In un’era dove la percezione pubblica è spesso scolpita tanto dalla lente della camera quanto dalla penna del giornalista, Mosca ha allestito un teatro di guerra dal vivo nel cuore della propria capitale. Non un campo di battaglia, ma una mostra, un’esposizione che, più che semplici trofei bellici, sembra voler essere un monito, un manifesto di potenza inviato direttamente ai palcoscenici globali. Nella scenografica cornice del Parco della Vittoria, sulla Collina degli Inchini, luogo sacro alla memoria dei trionfi russi su Napoleone e sul nazifascismo, il primo maggio si è aperto un capitolo che sembra ricalcare le pagine di una storia mai conclusa.
La scenografia del potere
Il parco, dominato dall’Arc de Triomphe à la Parisienne e circondato dalle quindici colonne di Putin — ciascuna simbolo degli storici fronti dell’Armata Rossa —, ora ospita qualcosa di diversamente evocativo: una quarantina tra blindati, droni e lanciarazzi, più le immancabili armi leggere, mappe militari e documenti, tutti trofei NATO conquistati in Ucraina.
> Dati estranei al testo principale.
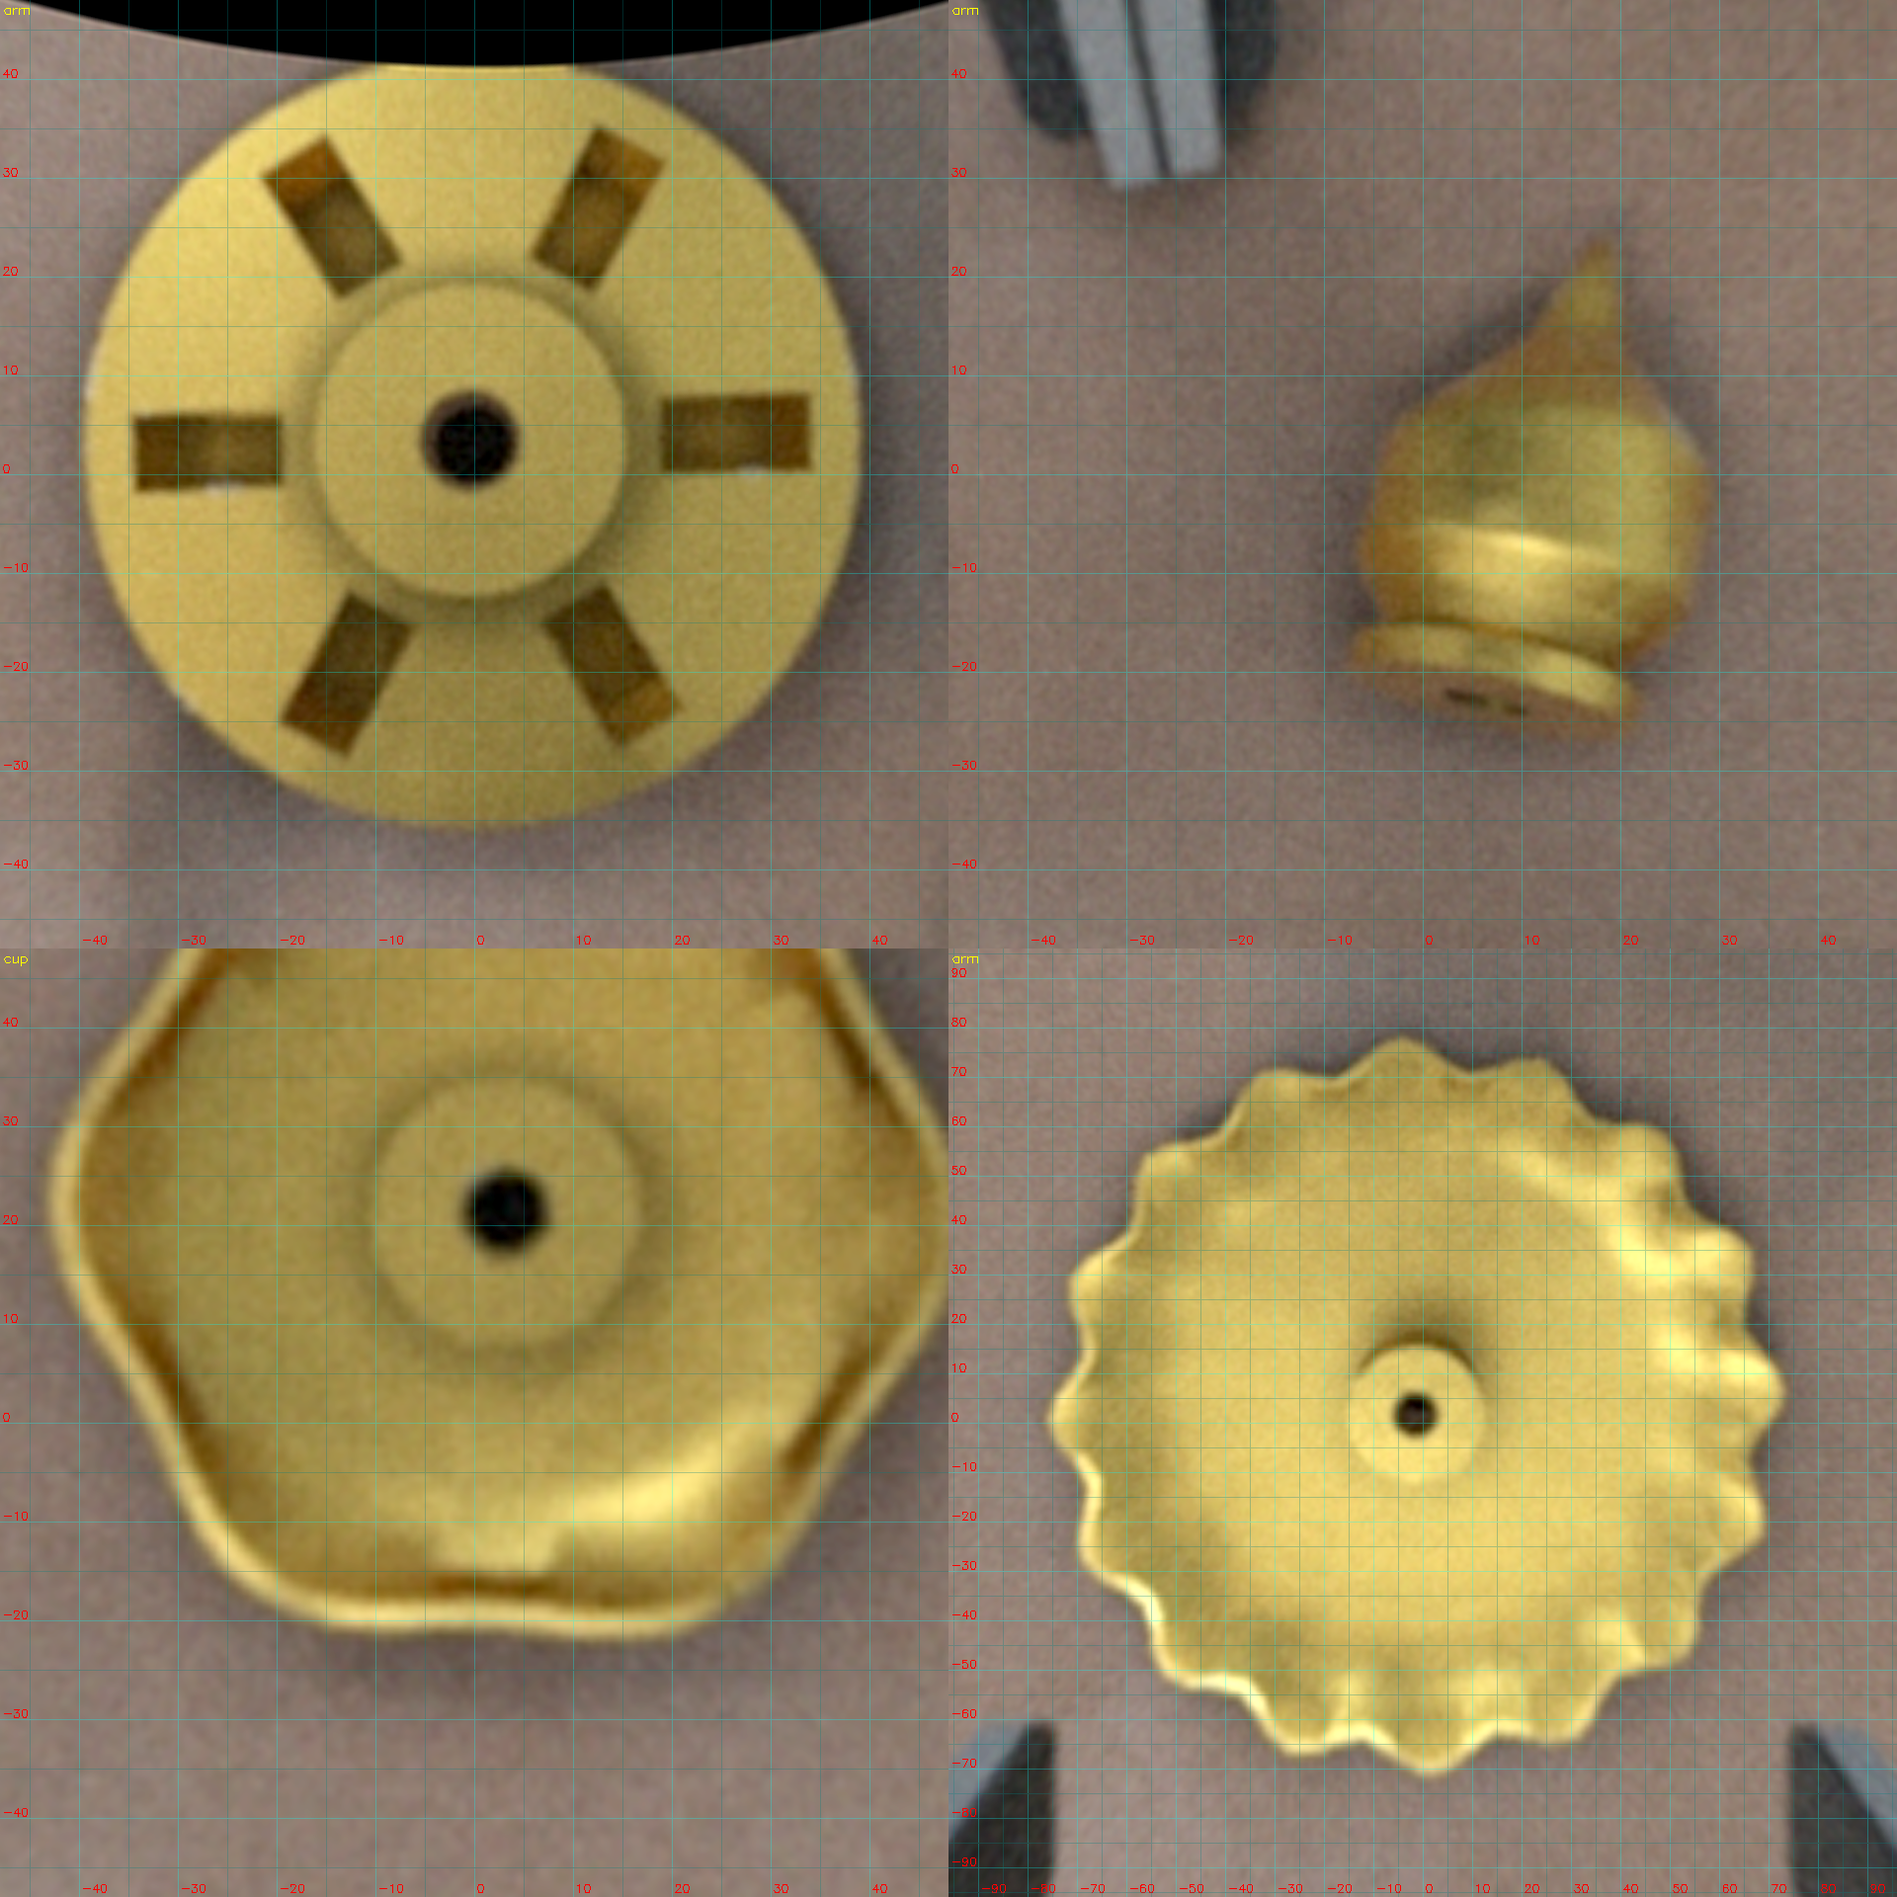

E in mezzo a queste macchine da guerra, alcune note: un carrarmato americano Abrams M1 con la corazza perforata, un Bradley inglese sventrato, un Leopard 1 e un Marder tedeschi danneggiati, un AMX-10RC francese bruciato.
I trofei di guerra e il messaggio al mondo
Questa mostra non è solo un’esposizione; è una dichiarazione di intenti, un avvertimento a chi, attraverso il mondo, sta inviando armamenti all’Ucraina. “Se voi mandate le vostre armi all’Ucraina, noi vi mostriamo che fine faranno”, pare essere il messaggio. Un’eco di quella stessa retorica che già Stalin utilizzava durante e dopo la Seconda guerra mondiale, esibendo i cannoni di Hitler distrutti. L’installazione bellica mira a riaffermare la resilienza e la superiorità militare russa in un contesto di crescente pressione internazionale.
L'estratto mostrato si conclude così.